The way you pay taxes on your 401(k) contributions depends in large part on the type of account you have; if you have a traditional 401(k), you do not pay income tax on your contributions until you withdraw them. If you have a Roth account, however, you pay income tax on all your income, including contributions, in the year you earn it. Income from traditional 401(k) distributions taken after age 59.5 is taxed at your current income tax rate. Qualified distributions from a Roth account are completely tax-free as long as you have owned the account for at least five years and have reached age 59.5
The only difference between traditional and Roth 401(k) accounts is the source of the funds you contribute. Traditional 401(k) contributions are made with pretax dollars, meaning an amount of your choosing is allocated to your plan before income taxes are assessed.
Assume you earn $2,000 each pay period and pay 20% in income tax. Say, for the sake of simplicity, no other taxes are withheld, though deferrals to traditional 401(k) accounts are still subject to FICA taxes. The amount of $400 is withheld from each paycheck to pay income taxes. If you defer $500 from every paycheck to a traditional 401(k), your income is reduced by that amount before income tax is assessed. Your 401(k) deferral reduces your taxable income to $1,500 each pay period, which reduces your tax withholding to $300. Your take-home pay is $2,000 - $500 - $300, or $1,200.
When you withdraw funds from a traditional 401(k) after retirement, the IRS requires you pay income taxes according to your new tax bracket. This is why people who believe they will be in a lower bracket after retirement prefer traditional accounts.
Conversely, contributions to Roth accounts are made with after-tax dollars. You pay income tax on the full amount of your earnings, and your 401(k) contribution is deducted after taxes are calculated. In the above example, a $500 contribution to a Roth 401(k) does not reduce your income tax withholding at all. You still pay $400 in income taxes before the $500 contribution is taken. Your take-home pay each period is $2,000 - $400 - $500, or $1,100.
Contributing to a Roth account may seem like a raw deal since you do not enjoy any tax benefits during your working years. However, withdrawals made after retirement are completely tax-free. You have already paid income taxes on your contributions, and the terms of Roth accounts stipulate that earnings are also tax-free if withdrawn after age 59.5.
The above taxation rules apply to contributions and qualified withdrawals of 401(k) funds. However, if you want to withdraw 401(k) funds before you reach 59.5, you are subject to additional taxation. If you have a traditional 401(k), early withdrawals of retirement funds are taxed at your ordinary income tax rate. In addition, the IRS imposes a 10% penalty tax on the amount of your withdrawal.

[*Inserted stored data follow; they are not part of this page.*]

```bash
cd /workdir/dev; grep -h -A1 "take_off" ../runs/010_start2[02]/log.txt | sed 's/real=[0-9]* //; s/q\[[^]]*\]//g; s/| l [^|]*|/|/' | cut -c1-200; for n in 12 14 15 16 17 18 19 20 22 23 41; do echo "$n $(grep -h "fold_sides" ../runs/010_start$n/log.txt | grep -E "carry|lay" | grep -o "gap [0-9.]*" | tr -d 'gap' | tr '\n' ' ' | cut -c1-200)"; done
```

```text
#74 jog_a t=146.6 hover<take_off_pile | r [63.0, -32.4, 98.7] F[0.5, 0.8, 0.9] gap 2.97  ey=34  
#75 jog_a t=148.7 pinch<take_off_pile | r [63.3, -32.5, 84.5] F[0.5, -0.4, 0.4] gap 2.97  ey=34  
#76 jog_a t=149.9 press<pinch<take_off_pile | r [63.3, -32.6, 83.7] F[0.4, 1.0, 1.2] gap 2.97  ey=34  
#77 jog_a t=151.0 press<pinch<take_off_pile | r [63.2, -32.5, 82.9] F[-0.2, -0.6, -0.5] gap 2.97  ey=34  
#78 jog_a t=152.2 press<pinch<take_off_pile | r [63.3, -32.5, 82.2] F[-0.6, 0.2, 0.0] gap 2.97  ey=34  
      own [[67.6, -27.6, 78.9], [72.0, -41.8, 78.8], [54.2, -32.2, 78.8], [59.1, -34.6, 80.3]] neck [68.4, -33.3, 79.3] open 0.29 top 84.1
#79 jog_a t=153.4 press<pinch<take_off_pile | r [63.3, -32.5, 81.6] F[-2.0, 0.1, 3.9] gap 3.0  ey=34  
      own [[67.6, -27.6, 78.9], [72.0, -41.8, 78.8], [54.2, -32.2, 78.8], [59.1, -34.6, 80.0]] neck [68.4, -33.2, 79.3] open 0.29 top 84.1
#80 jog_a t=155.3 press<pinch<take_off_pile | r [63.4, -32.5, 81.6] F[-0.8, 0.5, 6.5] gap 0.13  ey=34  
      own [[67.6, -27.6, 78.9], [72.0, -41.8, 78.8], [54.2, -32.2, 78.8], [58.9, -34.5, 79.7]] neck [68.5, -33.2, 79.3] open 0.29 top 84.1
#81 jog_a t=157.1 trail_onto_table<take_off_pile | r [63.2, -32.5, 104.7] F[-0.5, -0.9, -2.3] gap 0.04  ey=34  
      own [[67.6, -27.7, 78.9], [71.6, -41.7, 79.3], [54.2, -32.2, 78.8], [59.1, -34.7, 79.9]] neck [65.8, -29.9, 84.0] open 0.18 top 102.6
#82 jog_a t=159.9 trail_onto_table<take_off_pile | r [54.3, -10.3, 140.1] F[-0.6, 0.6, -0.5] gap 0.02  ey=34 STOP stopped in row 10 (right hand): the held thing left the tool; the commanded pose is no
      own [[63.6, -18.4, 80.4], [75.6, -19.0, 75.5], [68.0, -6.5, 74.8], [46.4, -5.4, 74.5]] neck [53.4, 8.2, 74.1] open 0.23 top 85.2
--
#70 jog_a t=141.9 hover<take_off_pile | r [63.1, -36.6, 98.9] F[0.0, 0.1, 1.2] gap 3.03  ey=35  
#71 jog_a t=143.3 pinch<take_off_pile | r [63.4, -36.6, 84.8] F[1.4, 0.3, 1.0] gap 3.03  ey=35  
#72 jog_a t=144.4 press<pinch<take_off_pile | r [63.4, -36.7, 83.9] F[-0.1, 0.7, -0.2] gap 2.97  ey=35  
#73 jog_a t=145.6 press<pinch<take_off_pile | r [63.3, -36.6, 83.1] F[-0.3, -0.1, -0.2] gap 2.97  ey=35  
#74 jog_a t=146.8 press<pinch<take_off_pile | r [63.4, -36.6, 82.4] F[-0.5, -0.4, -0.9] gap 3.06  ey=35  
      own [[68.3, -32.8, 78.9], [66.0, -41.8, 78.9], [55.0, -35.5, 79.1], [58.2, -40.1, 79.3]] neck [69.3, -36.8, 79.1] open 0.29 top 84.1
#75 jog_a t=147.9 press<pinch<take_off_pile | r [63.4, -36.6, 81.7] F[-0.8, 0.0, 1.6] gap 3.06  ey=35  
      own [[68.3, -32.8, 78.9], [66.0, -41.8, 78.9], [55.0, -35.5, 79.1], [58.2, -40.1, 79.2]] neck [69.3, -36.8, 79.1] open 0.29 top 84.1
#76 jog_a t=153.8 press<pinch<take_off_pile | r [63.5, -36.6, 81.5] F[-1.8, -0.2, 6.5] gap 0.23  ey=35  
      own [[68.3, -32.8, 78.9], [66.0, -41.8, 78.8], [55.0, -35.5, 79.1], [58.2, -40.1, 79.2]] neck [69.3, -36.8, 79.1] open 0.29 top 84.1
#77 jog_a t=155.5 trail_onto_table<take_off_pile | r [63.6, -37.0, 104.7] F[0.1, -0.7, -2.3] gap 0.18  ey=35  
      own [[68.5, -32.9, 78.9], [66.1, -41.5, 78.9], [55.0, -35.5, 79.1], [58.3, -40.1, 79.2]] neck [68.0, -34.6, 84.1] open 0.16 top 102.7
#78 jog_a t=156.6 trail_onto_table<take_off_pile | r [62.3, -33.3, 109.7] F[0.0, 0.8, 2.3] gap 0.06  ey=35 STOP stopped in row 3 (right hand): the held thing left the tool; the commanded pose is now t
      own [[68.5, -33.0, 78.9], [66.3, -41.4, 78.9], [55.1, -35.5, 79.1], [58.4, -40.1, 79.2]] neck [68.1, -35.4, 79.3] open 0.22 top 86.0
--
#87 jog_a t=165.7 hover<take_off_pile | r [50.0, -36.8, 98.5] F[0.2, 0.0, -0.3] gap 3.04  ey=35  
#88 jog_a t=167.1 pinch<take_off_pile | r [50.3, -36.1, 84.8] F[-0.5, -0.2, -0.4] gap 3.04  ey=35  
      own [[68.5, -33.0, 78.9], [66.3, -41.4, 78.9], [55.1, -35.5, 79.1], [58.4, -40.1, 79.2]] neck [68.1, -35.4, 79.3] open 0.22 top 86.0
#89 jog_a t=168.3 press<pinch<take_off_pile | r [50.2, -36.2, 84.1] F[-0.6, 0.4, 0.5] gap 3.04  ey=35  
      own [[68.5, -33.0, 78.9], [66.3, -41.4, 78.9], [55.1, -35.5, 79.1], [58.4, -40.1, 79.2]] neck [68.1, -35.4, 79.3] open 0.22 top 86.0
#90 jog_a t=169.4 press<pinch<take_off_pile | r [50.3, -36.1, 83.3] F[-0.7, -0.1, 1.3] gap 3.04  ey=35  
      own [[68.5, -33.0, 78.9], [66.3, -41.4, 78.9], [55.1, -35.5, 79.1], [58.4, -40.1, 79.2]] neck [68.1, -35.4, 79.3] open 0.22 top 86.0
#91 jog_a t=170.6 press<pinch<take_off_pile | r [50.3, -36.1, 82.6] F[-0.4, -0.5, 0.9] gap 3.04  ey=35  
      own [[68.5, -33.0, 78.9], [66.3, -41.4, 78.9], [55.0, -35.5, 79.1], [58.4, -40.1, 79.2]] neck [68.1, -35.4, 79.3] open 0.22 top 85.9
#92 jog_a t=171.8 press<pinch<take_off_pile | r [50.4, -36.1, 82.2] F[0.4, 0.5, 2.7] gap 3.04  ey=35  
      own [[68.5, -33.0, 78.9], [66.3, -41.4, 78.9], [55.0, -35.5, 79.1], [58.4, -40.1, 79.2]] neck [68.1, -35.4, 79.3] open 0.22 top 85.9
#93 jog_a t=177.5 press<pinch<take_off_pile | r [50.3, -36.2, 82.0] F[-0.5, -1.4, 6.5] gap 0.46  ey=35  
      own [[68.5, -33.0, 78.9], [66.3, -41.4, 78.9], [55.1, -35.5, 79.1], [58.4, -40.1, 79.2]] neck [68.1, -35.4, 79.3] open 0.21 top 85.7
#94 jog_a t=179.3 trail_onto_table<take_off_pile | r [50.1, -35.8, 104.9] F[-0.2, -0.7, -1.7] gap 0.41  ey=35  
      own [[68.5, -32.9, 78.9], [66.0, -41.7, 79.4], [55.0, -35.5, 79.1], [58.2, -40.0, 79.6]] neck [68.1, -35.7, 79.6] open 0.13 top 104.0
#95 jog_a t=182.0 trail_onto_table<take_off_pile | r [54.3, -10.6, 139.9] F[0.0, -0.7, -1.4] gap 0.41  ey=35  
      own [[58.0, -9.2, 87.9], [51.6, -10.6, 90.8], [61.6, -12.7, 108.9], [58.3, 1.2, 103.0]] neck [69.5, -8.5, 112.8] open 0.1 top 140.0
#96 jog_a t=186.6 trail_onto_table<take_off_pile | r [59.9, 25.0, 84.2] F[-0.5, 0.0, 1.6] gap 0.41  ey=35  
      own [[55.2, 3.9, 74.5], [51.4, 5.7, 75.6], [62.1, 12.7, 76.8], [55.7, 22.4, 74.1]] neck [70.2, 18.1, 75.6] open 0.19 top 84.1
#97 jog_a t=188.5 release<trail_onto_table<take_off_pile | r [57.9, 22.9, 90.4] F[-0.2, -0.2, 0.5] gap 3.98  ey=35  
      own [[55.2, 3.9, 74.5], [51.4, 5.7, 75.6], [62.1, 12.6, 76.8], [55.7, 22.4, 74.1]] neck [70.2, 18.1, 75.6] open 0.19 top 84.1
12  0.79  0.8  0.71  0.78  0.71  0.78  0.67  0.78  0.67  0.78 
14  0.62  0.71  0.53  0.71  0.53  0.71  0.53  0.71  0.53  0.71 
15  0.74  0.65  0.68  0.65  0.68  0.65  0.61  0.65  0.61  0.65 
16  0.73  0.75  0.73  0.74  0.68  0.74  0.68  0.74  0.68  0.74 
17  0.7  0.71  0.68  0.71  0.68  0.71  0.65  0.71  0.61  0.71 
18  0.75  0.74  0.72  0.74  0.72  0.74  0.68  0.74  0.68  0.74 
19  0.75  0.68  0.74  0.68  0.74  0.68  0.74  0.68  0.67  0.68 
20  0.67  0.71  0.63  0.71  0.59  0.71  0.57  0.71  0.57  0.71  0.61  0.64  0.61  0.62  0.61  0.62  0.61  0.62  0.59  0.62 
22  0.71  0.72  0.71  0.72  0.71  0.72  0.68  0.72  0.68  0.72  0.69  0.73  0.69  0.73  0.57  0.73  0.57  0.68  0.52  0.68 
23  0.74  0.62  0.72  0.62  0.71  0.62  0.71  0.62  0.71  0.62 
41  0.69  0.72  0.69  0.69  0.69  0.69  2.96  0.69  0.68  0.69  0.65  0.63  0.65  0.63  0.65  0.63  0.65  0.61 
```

If you have a Roth account, the rules are slightly more lenient. Because income tax has already been paid on Roth contributions, any withdrawals composed of contributions alone are tax-free at any time. However, most 401(k) accounts make distributions composed of contributions and earnings. Any portion of a premature withdrawal attributable to earnings is taxed at your ordinary income tax rate and is subject to the same 10% penalty tax outlined above.
There are a few exceptions to this rule, such as for withdrawals made after the account owner dies or becomes permanently disabled, or to pay for unreimbursed medical expenses that exceed a certain amount. In addition, you may be able to qualify for a hardship distribution if you can prove you have an immediate and heavy need of funds that cannot otherwise be met. In general, however, most withdrawals made before you reach 59.5 will incur this additional tax penalty.